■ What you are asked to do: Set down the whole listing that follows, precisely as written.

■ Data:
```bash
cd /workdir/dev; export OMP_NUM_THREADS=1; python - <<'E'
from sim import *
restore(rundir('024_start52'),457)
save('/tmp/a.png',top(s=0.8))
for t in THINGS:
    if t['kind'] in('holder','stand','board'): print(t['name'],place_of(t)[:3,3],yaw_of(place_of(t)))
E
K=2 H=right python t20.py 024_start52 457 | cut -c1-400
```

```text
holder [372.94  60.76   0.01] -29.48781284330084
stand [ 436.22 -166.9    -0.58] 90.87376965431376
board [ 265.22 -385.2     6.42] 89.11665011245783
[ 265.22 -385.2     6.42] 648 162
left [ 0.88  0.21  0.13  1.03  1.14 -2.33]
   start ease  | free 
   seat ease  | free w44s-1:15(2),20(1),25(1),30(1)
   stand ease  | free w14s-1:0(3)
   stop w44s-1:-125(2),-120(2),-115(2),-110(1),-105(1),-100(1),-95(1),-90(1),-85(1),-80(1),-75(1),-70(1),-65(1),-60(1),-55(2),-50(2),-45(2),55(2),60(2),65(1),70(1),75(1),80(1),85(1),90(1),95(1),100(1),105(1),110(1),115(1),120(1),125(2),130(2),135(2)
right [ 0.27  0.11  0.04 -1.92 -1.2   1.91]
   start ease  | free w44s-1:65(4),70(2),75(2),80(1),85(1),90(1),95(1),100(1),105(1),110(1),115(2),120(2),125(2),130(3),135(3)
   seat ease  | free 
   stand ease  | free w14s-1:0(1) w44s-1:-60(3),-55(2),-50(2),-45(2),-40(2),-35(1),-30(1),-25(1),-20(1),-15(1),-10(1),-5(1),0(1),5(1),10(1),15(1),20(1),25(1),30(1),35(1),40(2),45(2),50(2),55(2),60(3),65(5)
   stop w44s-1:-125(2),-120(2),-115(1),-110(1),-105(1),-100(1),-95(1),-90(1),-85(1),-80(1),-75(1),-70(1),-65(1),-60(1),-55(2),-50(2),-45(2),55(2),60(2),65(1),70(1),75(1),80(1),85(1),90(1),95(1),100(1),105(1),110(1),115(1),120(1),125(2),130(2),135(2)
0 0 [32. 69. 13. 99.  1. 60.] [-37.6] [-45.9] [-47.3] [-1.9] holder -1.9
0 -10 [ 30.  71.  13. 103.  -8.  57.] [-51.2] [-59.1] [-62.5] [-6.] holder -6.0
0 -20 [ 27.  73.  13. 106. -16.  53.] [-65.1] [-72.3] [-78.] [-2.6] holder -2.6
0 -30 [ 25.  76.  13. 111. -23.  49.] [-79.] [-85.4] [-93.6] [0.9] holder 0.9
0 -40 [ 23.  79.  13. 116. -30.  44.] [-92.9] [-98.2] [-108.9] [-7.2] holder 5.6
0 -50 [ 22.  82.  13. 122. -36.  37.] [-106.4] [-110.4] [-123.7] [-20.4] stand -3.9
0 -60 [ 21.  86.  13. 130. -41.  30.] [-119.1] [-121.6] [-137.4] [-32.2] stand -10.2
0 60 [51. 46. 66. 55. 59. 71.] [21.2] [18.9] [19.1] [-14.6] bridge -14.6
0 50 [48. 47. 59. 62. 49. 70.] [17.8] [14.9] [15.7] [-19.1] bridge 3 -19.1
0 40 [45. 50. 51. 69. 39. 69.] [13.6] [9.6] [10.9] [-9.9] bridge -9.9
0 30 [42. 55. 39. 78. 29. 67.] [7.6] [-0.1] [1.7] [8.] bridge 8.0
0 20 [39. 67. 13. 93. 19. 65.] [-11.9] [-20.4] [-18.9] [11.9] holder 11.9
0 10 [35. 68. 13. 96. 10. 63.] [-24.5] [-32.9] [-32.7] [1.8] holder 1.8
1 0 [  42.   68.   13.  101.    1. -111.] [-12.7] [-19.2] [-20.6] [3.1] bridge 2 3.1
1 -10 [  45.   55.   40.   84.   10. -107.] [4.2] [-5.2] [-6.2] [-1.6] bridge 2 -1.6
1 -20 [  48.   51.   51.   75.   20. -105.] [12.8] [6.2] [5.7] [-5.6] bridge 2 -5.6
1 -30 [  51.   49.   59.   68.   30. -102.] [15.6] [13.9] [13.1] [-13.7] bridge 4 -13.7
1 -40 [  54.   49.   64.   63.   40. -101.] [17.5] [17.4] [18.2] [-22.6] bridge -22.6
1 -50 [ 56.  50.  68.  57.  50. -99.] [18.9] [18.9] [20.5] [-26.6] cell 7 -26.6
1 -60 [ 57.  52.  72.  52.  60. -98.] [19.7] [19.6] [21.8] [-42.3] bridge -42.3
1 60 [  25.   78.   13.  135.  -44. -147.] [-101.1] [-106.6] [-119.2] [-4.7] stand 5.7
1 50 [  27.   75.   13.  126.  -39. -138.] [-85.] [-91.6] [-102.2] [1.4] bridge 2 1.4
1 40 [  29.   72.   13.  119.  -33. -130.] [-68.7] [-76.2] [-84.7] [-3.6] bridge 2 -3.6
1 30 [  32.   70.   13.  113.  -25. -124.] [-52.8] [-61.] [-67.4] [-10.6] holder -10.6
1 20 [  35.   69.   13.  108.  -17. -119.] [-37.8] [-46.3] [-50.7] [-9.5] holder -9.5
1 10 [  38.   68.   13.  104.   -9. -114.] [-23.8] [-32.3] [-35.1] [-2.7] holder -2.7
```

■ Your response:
```bash
cd /workdir/dev; export OMP_NUM_THREADS=1; python - <<'E'
from sim import *
restore(rundir('024_start52'),457)
save('/tmp/a.png',top(s=0.8))
for t in THINGS:
    if t['kind'] in('holder','stand','board'): print(t['name'],place_of(t)[:3,3],yaw_of(place_of(t)))
E
K=2 H=right python t20.py 024_start52 457 | cut -c1-400
```

```text
holder [372.94  60.76   0.01] -29.48781284330084
stand [ 436.22 -166.9    -0.58] 90.87376965431376
board [ 265.22 -385.2     6.42] 89.11665011245783
[ 265.22 -385.2     6.42] 648 162
left [ 0.88  0.21  0.13  1.03  1.14 -2.33]
   start ease  | free 
   seat ease  | free w44s-1:15(2),20(1),25(1),30(1)
   stand ease  | free w14s-1:0(3)
   stop w44s-1:-125(2),-120(2),-115(2),-110(1),-105(1),-100(1),-95(1),-90(1),-85(1),-80(1),-75(1),-70(1),-65(1),-60(1),-55(2),-50(2),-45(2),55(2),60(2),65(1),70(1),75(1),80(1),85(1),90(1),95(1),100(1),105(1),110(1),115(1),120(1),125(2),130(2),135(2)
right [ 0.27  0.11  0.04 -1.92 -1.2   1.91]
   start ease  | free w44s-1:65(4),70(2),75(2),80(1),85(1),90(1),95(1),100(1),105(1),110(1),115(2),120(2),125(2),130(3),135(3)
   seat ease  | free 
   stand ease  | free w14s-1:0(1) w44s-1:-60(3),-55(2),-50(2),-45(2),-40(2),-35(1),-30(1),-25(1),-20(1),-15(1),-10(1),-5(1),0(1),5(1),10(1),15(1),20(1),25(1),30(1),35(1),40(2),45(2),50(2),55(2),60(3),65(5)
   stop w44s-1:-125(2),-120(2),-115(1),-110(1),-105(1),-100(1),-95(1),-90(1),-85(1),-80(1),-75(1),-70(1),-65(1),-60(1),-55(2),-50(2),-45(2),55(2),60(2),65(1),70(1),75(1),80(1),85(1),90(1),95(1),100(1),105(1),110(1),115(1),120(1),125(2),130(2),135(2)
0 0 [32. 69. 13. 99.  1. 60.] [-37.6] [-45.9] [-47.3] [-1.9] holder -1.9
0 -10 [ 30.  71.  13. 103.  -8.  57.] [-51.2] [-59.1] [-62.5] [-6.] holder -6.0
0 -20 [ 27.  73.  13. 106. -16.  53.] [-65.1] [-72.3] [-78.] [-2.6] holder -2.6
0 -30 [ 25.  76.  13. 111. -23.  49.] [-79.] [-85.4] [-93.6] [0.9] holder 0.9
0 -40 [ 23.  79.  13. 116. -30.  44.] [-92.9] [-98.2] [-108.9] [-7.2] holder 5.6
0 -50 [ 22.  82.  13. 122. -36.  37.] [-106.4] [-110.4] [-123.7] [-20.4] stand -3.9
0 -60 [ 21.  86.  13. 130. -41.  30.] [-119.1] [-121.6] [-137.4] [-32.2] stand -10.2
0 60 [51. 46. 66. 55. 59. 71.] [21.2] [18.9] [19.1] [-14.6] bridge -14.6
0 50 [48. 47. 59. 62. 49. 70.] [17.8] [14.9] [15.7] [-19.1] bridge 3 -19.1
0 40 [45. 50. 51. 69. 39. 69.] [13.6] [9.6] [10.9] [-9.9] bridge -9.9
0 30 [42. 55. 39. 78. 29. 67.] [7.6] [-0.1] [1.7] [8.] bridge 8.0
0 20 [39. 67. 13. 93. 19. 65.] [-11.9] [-20.4] [-18.9] [11.9] holder 11.9
0 10 [35. 68. 13. 96. 10. 63.] [-24.5] [-32.9] [-32.7] [1.8] holder 1.8
1 0 [  42.   68.   13.  101.    1. -111.] [-12.7] [-19.2] [-20.6] [3.1] bridge 2 3.1
1 -10 [  45.   55.   40.   84.   10. -107.] [4.2] [-5.2] [-6.2] [-1.6] bridge 2 -1.6
1 -20 [  48.   51.   51.   75.   20. -105.] [12.8] [6.2] [5.7] [-5.6] bridge 2 -5.6
1 -30 [  51.   49.   59.   68.   30. -102.] [15.6] [13.9] [13.1] [-13.7] bridge 4 -13.7
1 -40 [  54.   49.   64.   63.   40. -101.] [17.5] [17.4] [18.2] [-22.6] bridge -22.6
1 -50 [ 56.  50.  68.  57.  50. -99.] [18.9] [18.9] [20.5] [-26.6] cell 7 -26.6
1 -60 [ 57.  52.  72.  52.  60. -98.] [19.7] [19.6] [21.8] [-42.3] bridge -42.3
1 60 [  25.   78.   13.  135.  -44. -147.] [-101.1] [-106.6] [-119.2] [-4.7] stand 5.7
1 50 [  27.   75.   13.  126.  -39. -138.] [-85.] [-91.6] [-102.2] [1.4] bridge 2 1.4
1 40 [  29.   72.   13.  119.  -33. -130.] [-68.7] [-76.2] [-84.7] [-3.6] bridge 2 -3.6
1 30 [  32.   70.   13.  113.  -25. -124.] [-52.8] [-61.] [-67.4] [-10.6] holder -10.6
1 20 [  35.   69.   13.  108.  -17. -119.] [-37.8] [-46.3] [-50.7] [-9.5] holder -9.5
1 10 [  38.   68.   13.  104.   -9. -114.] [-23.8] [-32.3] [-35.1] [-2.7] holder -2.7
```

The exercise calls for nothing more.